Jensen created a Facebook page dedicated to the case, and posted ads on Twitter that targeted people in the immediate area. Eventually, someone sent him a photo and video that showed the attack from the front, so that the assailant's face could clearly be identified.

"I couldn't believe it," said Jensen.

He took the information to Chicago police — but, he said, they did nothing. "They just said thank you. That's it," he said.

So Jensen kept on the case.

He identified a suspect named Marcus Moore, and began following him on social media.

Jensen eventually discovered that Moore was staying with his brother, who lived in Minneapolis, and was in a relationship with a woman from Minnesota. Everything was lining up.

"I'm begging with the police: 'He's in Minnesota. He's at his brother's house,'" Jensen said.

It took five months, but eventually U.S. marshals arrested Moore in Minnesota, just as Jensen had predicted. 

Finding a fugitive

Jensen realized he had a formula that he could replicate. So he began looking for other cases.

"As soon as it's solved, it's always, 'Let's go to the next one," he said. "There's 220,000 unsolved murders in America since 1980. There's always going to be a next one."

Some cases, he said, are like "finding a needle in a haystack."

Once, for example, a San Jose police officer asked for Jensen's help finding a fugitive who had committed a murder. 

All police knew about the man's whereabouts was that he was in Mexico — far too large a place to effectively geo-target with ads.

Sunil Tripathi, 22, who had been missing since mid-March, was misidentified by online sleuths as one of the Boston bombers. (Brown University/Associated Press, File)

But then the officer showed him a photo of the man.
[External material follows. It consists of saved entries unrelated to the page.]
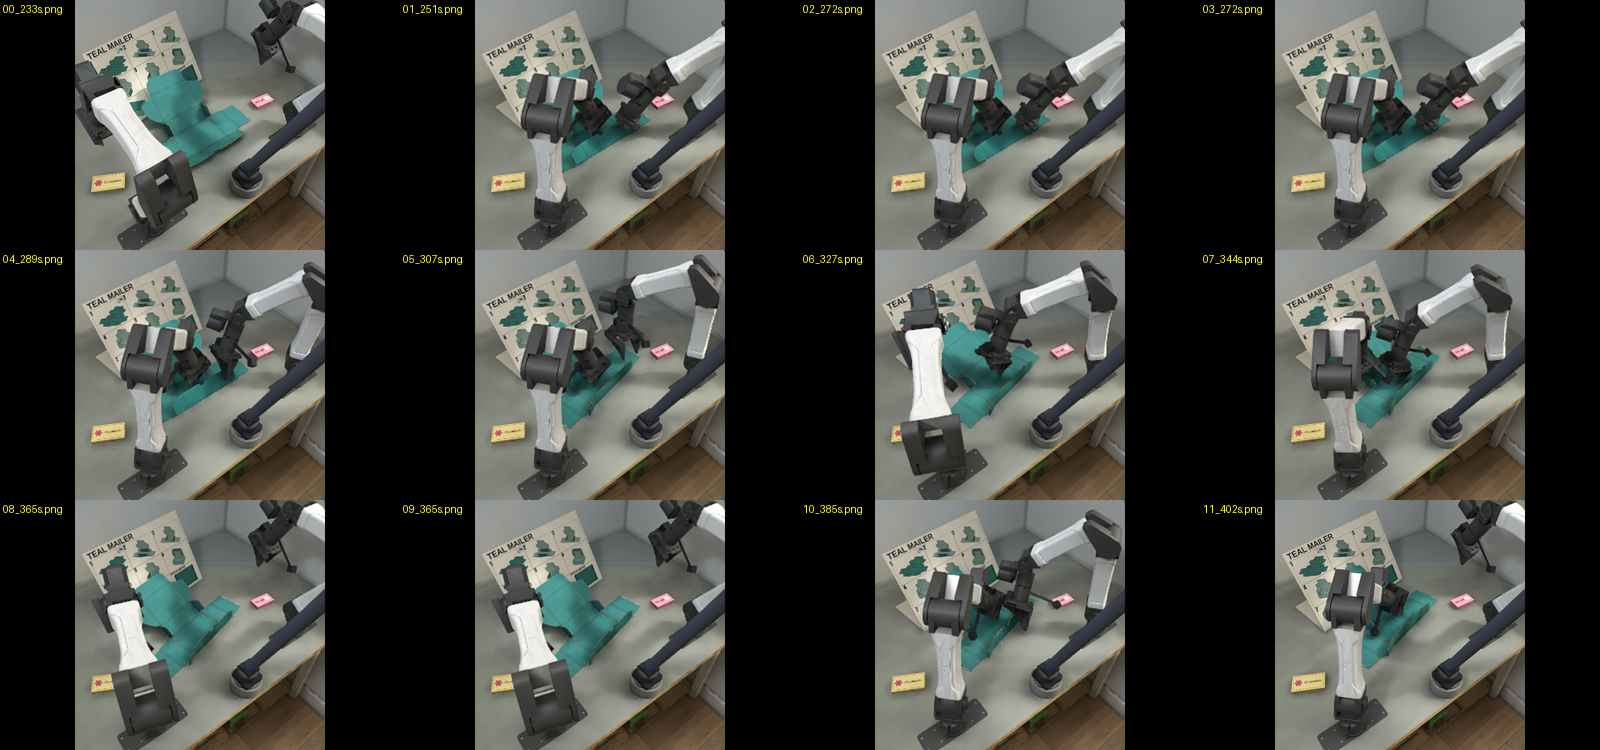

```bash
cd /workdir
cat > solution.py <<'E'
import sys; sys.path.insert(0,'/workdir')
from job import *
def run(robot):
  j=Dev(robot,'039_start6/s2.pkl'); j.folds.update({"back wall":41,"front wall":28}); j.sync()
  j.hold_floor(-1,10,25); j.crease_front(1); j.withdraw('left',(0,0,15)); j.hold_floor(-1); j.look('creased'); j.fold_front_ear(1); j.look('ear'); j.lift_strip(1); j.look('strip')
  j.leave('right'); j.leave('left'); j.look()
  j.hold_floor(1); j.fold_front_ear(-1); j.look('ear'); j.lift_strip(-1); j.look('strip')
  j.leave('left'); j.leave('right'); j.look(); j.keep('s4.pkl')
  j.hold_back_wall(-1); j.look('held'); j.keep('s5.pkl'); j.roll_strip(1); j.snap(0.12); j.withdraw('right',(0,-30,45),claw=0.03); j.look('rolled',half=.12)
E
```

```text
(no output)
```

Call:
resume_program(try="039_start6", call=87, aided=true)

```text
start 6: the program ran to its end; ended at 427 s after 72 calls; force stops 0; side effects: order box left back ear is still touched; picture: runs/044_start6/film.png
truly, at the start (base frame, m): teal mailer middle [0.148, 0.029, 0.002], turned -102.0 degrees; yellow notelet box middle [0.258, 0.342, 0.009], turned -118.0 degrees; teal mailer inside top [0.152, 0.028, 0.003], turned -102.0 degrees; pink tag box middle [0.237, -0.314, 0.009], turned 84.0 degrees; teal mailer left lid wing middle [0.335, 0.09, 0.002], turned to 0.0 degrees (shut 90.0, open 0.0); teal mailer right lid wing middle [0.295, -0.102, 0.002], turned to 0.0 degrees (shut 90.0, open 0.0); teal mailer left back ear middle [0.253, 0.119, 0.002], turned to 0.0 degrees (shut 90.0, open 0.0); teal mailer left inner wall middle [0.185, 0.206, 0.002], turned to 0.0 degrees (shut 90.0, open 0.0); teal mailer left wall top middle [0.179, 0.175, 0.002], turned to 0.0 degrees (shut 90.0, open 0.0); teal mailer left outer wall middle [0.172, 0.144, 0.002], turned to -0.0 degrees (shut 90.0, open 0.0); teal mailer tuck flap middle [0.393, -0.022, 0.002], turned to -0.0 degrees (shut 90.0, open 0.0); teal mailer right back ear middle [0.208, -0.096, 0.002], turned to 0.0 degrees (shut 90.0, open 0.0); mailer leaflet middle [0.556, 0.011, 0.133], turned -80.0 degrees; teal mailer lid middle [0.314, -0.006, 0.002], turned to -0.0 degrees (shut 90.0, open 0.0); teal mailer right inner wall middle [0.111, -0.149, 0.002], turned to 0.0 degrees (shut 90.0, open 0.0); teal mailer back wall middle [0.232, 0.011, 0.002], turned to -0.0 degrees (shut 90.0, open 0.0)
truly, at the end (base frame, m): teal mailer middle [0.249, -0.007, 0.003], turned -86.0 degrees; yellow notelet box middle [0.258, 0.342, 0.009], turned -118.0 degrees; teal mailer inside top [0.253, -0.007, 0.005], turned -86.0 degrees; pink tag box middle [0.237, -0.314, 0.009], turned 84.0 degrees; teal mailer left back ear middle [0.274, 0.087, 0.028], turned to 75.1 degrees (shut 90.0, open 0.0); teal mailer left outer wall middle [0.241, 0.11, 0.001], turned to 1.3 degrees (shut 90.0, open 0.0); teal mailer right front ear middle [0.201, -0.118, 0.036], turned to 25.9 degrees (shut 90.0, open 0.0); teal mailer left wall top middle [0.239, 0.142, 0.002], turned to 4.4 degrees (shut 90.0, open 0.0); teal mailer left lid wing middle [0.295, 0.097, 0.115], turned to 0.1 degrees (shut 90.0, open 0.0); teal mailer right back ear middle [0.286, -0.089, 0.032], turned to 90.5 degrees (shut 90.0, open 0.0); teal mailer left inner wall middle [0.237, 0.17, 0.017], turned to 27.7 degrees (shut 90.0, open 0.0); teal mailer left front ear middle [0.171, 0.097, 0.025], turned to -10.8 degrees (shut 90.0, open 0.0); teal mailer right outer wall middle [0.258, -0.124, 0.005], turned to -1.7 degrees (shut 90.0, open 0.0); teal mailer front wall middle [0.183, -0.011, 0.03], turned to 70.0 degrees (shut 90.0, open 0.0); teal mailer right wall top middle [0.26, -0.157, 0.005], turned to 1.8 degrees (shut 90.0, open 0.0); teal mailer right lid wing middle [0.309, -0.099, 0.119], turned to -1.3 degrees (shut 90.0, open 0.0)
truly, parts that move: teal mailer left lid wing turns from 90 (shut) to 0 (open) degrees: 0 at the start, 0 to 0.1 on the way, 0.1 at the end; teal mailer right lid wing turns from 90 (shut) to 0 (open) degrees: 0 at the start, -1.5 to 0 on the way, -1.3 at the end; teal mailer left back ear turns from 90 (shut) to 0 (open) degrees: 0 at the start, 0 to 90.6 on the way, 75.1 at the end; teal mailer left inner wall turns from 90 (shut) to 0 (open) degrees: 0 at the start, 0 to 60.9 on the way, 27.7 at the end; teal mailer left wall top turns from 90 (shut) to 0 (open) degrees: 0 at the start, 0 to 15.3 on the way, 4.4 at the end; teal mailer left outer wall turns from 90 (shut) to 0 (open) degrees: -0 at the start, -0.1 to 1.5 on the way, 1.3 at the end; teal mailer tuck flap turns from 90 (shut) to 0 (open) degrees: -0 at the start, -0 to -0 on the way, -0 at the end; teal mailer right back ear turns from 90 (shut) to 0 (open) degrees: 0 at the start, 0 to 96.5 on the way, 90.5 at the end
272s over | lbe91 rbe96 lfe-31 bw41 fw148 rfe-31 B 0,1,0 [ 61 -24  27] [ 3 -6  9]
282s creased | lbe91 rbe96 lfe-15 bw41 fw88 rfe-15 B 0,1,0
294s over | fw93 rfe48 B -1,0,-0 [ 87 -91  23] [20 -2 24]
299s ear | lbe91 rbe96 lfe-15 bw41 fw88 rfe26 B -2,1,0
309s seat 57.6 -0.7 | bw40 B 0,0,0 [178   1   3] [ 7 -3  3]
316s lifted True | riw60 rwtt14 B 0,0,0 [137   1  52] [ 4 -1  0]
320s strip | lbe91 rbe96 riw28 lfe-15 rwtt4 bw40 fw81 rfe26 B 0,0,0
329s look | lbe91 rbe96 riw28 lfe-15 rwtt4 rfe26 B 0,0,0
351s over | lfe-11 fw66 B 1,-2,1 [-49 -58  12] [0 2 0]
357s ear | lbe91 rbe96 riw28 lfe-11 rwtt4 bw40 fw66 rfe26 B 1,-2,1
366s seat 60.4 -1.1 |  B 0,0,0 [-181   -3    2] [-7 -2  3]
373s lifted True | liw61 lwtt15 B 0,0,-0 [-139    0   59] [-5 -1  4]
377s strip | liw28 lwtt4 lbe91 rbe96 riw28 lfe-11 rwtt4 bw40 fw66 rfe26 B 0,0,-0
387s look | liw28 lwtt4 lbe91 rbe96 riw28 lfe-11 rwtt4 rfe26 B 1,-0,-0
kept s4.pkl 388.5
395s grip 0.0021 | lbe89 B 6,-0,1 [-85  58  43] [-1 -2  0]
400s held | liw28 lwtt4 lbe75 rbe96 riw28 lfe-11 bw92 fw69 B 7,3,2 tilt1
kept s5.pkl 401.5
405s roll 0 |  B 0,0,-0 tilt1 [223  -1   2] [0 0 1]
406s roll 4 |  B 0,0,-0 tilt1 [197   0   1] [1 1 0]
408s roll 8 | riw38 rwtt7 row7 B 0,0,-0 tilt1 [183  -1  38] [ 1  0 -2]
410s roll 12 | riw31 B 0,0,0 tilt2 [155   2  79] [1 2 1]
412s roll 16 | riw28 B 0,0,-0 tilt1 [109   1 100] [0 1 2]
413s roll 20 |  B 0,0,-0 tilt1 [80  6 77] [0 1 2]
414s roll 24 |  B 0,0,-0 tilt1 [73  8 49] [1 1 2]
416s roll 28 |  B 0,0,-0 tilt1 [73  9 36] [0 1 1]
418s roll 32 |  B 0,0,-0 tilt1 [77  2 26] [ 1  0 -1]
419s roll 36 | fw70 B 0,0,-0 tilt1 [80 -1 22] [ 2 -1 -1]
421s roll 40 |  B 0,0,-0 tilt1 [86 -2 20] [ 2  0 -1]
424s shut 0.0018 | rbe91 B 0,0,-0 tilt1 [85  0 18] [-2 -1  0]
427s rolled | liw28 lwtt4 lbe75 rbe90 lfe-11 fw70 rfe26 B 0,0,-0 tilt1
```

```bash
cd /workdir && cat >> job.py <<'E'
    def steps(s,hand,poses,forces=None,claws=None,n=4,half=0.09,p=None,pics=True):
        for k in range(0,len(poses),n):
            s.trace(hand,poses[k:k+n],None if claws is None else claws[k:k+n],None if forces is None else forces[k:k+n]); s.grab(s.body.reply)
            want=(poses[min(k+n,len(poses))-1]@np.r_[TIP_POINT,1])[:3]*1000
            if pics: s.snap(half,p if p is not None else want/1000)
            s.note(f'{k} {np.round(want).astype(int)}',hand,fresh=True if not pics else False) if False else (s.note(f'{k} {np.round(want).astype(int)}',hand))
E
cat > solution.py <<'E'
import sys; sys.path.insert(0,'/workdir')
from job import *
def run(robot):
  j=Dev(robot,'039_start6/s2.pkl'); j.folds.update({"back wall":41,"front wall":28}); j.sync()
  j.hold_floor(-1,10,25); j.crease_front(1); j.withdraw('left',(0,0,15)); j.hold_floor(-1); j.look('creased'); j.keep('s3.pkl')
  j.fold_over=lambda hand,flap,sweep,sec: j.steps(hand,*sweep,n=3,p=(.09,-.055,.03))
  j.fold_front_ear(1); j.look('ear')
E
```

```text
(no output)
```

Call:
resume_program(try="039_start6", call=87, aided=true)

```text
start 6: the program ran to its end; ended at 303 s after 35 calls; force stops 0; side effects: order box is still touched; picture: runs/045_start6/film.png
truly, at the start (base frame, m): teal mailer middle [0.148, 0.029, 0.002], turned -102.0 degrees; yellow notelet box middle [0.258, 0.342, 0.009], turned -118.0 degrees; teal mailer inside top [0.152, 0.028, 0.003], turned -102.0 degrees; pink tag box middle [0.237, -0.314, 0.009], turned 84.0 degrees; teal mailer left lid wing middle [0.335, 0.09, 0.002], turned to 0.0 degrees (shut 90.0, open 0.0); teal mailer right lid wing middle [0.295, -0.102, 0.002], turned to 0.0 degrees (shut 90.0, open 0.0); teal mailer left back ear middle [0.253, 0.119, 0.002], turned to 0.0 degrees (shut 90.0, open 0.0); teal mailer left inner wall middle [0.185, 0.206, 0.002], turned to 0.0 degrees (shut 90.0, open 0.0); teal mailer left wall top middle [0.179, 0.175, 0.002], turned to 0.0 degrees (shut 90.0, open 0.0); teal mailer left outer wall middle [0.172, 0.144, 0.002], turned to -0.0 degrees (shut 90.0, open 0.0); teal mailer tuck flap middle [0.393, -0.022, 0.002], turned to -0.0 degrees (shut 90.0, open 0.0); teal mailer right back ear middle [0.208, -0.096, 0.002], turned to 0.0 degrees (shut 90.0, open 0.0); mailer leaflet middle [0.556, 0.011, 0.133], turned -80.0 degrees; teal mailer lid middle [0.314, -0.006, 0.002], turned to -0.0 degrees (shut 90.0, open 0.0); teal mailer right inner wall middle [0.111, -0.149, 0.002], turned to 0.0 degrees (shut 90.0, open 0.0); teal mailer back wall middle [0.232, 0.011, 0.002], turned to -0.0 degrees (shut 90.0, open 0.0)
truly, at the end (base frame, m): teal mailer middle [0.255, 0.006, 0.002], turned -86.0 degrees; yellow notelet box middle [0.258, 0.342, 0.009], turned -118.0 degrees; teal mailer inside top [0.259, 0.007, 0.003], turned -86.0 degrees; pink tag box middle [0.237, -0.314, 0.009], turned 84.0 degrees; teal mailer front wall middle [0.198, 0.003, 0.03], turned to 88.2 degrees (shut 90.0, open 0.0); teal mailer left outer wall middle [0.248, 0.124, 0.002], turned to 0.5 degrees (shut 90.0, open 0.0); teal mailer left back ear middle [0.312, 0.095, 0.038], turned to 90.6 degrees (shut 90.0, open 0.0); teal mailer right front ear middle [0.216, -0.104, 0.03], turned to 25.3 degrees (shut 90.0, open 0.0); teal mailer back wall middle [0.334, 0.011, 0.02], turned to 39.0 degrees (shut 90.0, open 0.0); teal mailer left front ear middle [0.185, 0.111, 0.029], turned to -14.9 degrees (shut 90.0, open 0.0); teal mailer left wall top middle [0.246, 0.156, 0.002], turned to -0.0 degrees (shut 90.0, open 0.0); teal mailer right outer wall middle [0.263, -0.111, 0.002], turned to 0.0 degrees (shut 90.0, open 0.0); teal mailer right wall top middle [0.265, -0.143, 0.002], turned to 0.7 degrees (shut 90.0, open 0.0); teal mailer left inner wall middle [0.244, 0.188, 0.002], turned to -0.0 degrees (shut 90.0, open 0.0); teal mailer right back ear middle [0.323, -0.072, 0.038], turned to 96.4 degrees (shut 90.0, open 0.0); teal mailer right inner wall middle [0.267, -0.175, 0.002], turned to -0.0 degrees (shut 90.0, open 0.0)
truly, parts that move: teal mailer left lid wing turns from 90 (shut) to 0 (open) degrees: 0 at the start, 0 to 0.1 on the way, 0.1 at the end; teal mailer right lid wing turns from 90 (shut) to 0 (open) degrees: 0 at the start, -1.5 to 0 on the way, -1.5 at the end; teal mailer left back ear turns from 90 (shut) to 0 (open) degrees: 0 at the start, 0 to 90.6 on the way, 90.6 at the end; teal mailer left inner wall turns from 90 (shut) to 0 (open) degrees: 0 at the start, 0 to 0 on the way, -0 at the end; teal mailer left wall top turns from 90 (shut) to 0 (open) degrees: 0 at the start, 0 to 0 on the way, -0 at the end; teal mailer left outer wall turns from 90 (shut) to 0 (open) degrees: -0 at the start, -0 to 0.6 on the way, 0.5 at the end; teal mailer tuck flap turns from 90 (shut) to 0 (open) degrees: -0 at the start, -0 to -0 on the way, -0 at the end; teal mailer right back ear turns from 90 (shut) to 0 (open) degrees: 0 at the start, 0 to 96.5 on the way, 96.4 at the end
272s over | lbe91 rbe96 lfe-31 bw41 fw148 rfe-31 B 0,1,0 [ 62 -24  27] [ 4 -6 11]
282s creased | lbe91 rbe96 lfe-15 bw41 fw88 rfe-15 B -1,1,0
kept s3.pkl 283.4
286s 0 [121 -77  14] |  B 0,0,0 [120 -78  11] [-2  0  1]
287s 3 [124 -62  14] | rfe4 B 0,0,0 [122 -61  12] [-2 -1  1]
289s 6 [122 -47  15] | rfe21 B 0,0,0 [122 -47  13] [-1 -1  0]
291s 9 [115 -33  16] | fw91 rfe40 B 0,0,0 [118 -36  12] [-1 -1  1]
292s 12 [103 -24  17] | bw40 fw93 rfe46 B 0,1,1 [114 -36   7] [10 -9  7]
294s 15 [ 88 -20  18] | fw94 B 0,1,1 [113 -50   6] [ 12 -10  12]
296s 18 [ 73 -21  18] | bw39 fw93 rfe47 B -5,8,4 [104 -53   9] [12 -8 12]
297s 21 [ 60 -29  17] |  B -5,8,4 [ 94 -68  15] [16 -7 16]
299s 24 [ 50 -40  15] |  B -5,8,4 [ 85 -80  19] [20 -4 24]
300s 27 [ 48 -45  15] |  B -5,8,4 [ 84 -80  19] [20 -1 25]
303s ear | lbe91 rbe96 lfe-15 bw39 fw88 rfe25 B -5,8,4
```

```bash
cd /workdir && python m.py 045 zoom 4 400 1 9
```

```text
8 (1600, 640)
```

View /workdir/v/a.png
He was very pale, had red hair, and didn't speak English. 

"This guy is gonna stick out like a sore thumb," Jensen recalled.

So he placed Spanish-language ads on social media asking for information about the man. He honed in on two beach towns, focusing on areas near American bars like Hooters. 

Within hours, messages started pouring in from people who told him they had seen the suspect. Those ads helped police to track the man, Jensen said, and, six months later, they finally caught him.

Ethical questions about crowdsourcing for murders

Crowdsourcing to solve crimes, particularly using digital imagery, present some very serious ethical questions. 

People have been misidentified through images as perpetrators of crimes they did not commit, such as in the high-profile case of Sunil Tripathi, a university student misidentified by amateur online sleuths as one of the 2013 Boston Marathon bombers. Tripathi had gone missing one month before the bombing. 

Jensen said anyone attempting the kind of citizen detective work he advocates must follow a simple rule: "You don't name names in public," he said.

"If you find something, you go to the authorities."

Jensen said many amateur sleuths want to publicly name people they think are suspects because "they want to look smart, or they want to get credit."

Instead, he said, "they're ruining people's lives."

"If you can stay away from that, you can stay away from those miscarriages of justice."